Newly hired, Rezak moved to the Ali Khan lands, a walled parcel of four or five acres just up the road from the main house. Like the other servants and gardeners, he received a salary of nine thousand rupees a month, more than he had ever made in his life. The gardeners from the big house transported his cubicle in pieces, then helped him reassemble it next to a hut that was already standing there, a single stone-built room, with an open hearth, which Rezak could use as a storeroom and kitchen. The land had no electric connection, so he bought oil lamps, which glowed soothingly at night as he went about his last chores, his routine of dinner and bedtime.
The season turned hot just as Rezak moved to his new home, coloring the green fruit on the apple and peach and pear trees imported from America. He devoted all his grateful heart to the little orchard, watering the trees with a bucket from the stream that ran through the property, working manure into the soil with a spade. Taking a bus to Islamabad, with his own money he bought three grape vines, carried them back wrapped in straw, and trained them up the legs of his little tin-clad cubicle. He planted radishes, corn, cauliflower, onions, peas, more than he alone could eat, so that as they ripened he could take baskets of produce up to the big house. With his second paycheck he bought a goat for milk — before, in his previous jobs, it would have cost many months’ savings.
One day the master and his wife took some guests to the Ali Khan land for a picnic lunch. In the morning servants brought carpets and divans, tubs full of ice for the wine, grills for the meat, firewood in case the party lasted into the night. Rezak spent hours ferrying boxes and chairs and rugs down from the main road to the picnic spot, taking the biggest loads, pushing himself forward, claiming precedence on his plot of land.
The guests arrived, Pakistanis and foreigners, a dozen or so of them, and were soon sprawled on the carpets, drinking wine, resolved into several groups. Walking briskly down the steep path, sure-footed, holding a floppy yellow sun hat with a trailing ribbon in her hand, Sonya had said to Rezak as she passed, ‘ Salaam, Baba.’ His heart, his soul melted, as if a queen had spoken to a foot soldier.
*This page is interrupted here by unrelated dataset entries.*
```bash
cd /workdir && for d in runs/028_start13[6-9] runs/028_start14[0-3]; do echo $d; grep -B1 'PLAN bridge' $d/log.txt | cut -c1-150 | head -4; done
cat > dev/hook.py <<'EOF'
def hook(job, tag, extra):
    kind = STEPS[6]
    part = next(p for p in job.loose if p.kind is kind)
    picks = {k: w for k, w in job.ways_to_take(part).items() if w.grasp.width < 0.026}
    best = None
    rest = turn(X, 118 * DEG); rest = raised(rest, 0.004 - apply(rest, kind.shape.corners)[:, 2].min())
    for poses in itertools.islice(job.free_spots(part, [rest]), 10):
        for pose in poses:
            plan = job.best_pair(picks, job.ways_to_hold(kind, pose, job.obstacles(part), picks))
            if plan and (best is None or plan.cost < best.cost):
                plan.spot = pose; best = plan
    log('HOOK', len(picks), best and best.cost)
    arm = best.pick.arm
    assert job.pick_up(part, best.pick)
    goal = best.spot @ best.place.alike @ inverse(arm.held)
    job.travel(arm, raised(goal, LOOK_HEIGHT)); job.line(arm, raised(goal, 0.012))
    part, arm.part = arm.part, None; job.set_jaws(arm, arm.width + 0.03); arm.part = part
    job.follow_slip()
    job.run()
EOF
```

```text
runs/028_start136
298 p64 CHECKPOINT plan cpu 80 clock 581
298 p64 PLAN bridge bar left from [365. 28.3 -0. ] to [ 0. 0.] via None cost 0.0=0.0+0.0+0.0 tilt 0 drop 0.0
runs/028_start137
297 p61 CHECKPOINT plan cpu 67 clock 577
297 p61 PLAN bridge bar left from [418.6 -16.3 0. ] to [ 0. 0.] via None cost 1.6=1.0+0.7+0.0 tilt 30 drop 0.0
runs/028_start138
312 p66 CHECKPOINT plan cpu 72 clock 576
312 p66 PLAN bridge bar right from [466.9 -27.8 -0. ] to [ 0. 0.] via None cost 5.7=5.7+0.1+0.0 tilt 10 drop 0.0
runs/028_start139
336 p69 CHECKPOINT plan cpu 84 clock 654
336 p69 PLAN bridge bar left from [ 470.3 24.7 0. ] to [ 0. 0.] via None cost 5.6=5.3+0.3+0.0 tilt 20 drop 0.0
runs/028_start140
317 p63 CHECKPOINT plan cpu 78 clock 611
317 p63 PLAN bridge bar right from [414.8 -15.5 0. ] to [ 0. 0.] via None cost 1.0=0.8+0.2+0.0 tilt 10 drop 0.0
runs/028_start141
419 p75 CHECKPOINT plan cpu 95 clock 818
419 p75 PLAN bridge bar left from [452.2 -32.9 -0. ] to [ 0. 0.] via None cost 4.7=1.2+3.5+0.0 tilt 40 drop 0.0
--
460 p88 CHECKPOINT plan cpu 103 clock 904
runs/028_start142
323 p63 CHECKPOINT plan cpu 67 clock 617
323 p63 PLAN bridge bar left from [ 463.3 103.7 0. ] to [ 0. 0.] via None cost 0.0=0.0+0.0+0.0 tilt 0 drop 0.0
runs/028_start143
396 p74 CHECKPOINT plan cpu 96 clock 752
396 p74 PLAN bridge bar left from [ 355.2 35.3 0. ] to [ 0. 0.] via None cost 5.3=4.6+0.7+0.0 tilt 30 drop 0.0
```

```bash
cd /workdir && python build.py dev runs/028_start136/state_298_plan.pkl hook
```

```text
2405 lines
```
She had given him charge of the garden, of the trees that she brought from her homeland, and now she was seeing the results of his husbandry for the first time.
All the other servants knew what to do — Ghulam Rasool poured the wine and passed the hors d’oeuvres, a cook readied the fire and skewered kebabs on metal rods, the gardeners spread out as a kind of picket, to prevent anyone from looking over the walls. Rezak’s shyness and diffidence contested with a desire to take part, to show off all the work he had done in the orchard. He squatted under an apple tree, trying not to look at the Sahibs, pulling up sprigs of grass, tying them into figures and knots, hoping to be summoned. Restless, he knelt down by the cook and took over the job of tending the fire, pushing aside the weedy boy who acted as the cook’s helper.
Sohail Harouni was a handsome cheerful man with never a care in his life, who enjoyed giving parties more than anything else. After a few glasses of wine he called a young valet and told him to bring the stereo from the main house and hook it up. A driver raced to Murree, ten kilometers up the mountain, and bought a roll of heavy wire. Glasses in hand, the guests and even the host enthusiastically helped string the wire down through the trees from a roadside shop.